Many important questions remain about the mechanism of the effect of the TAT-CBD3 peptides. The treatment is proposed to result in diminished expression of Cav2.2 channels in the presynaptic membrane of nociceptors, and will be interesting to see just how much this expression is diminished. Remarkably, peptide application was found to completely abolish plasma membrane expression of Cav2.2 in DRG cell bodies studied in tissue culture, as 15 minutes of peptide treatment did not just reduce the Cav2.2-mediated component of calcium current but completely eliminated it. Whether such complete inhibition also occurs in synaptic terminals remains to be seen. Another important question concerns the effects of long-term application of the peptide or future small molecules that act in a similar way. All of the effects in the paper were studied after relatively short (< 4 hour) applications of the peptide. It is easy to imagine that adaptive or compensatory mechanisms might up-regulate calcium channel expression at longer times. Indeed, the effect of the peptide in a neuropathic pain model was smaller after 4 hours than after one hour. While this might be accounted for degradation or redistribution of the peptide, as suggested by the authors, it could also reflect compensatory mechanisms controlling calcium channel expression on a longer time scale.

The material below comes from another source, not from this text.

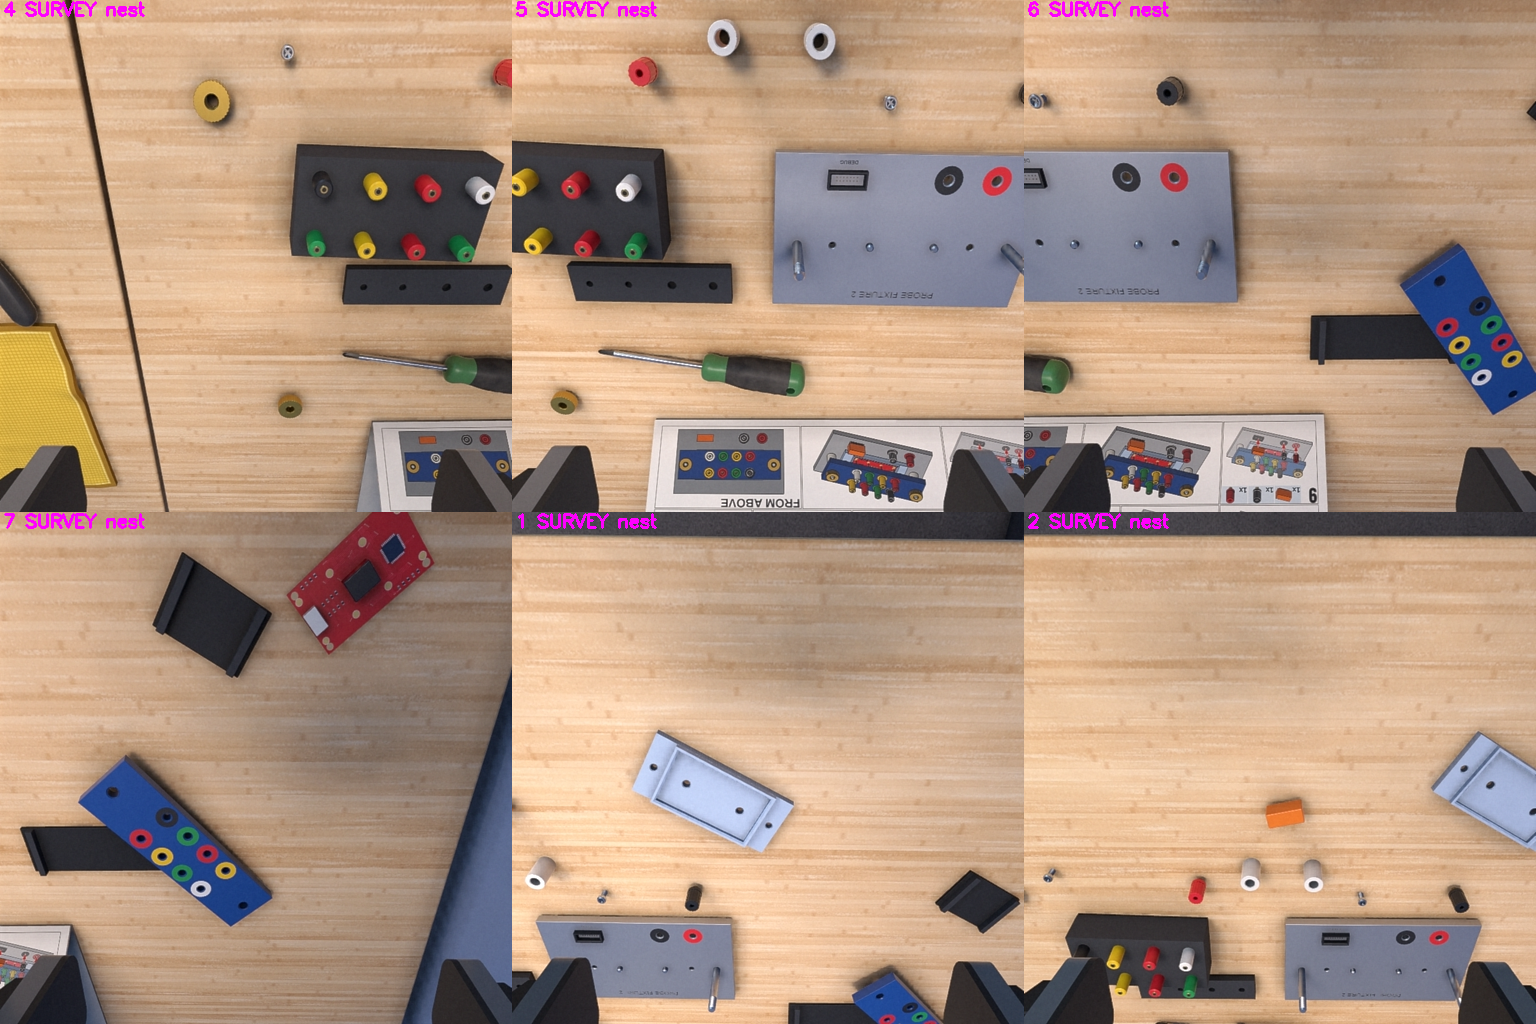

With regard to potential for clinical treatment of pain in human patients, the results in the paper are subject to the caveat of virtually all pain treatments studied in rat models, namely the very poor record of treatments in rat models translating to chronic pain in human patients, as discussed in the inaugural piece in the Forums by Jeffrey Mogil [Ed: see What is the Reason for Lack of Translation in the Pain Field?). Nevertheless, the paper is remarkable for introducing a completely new molecular target for possible pain therapies, and the data in rat models is truly spectacular for the size of the effects in pain models and for lack of serious side effects.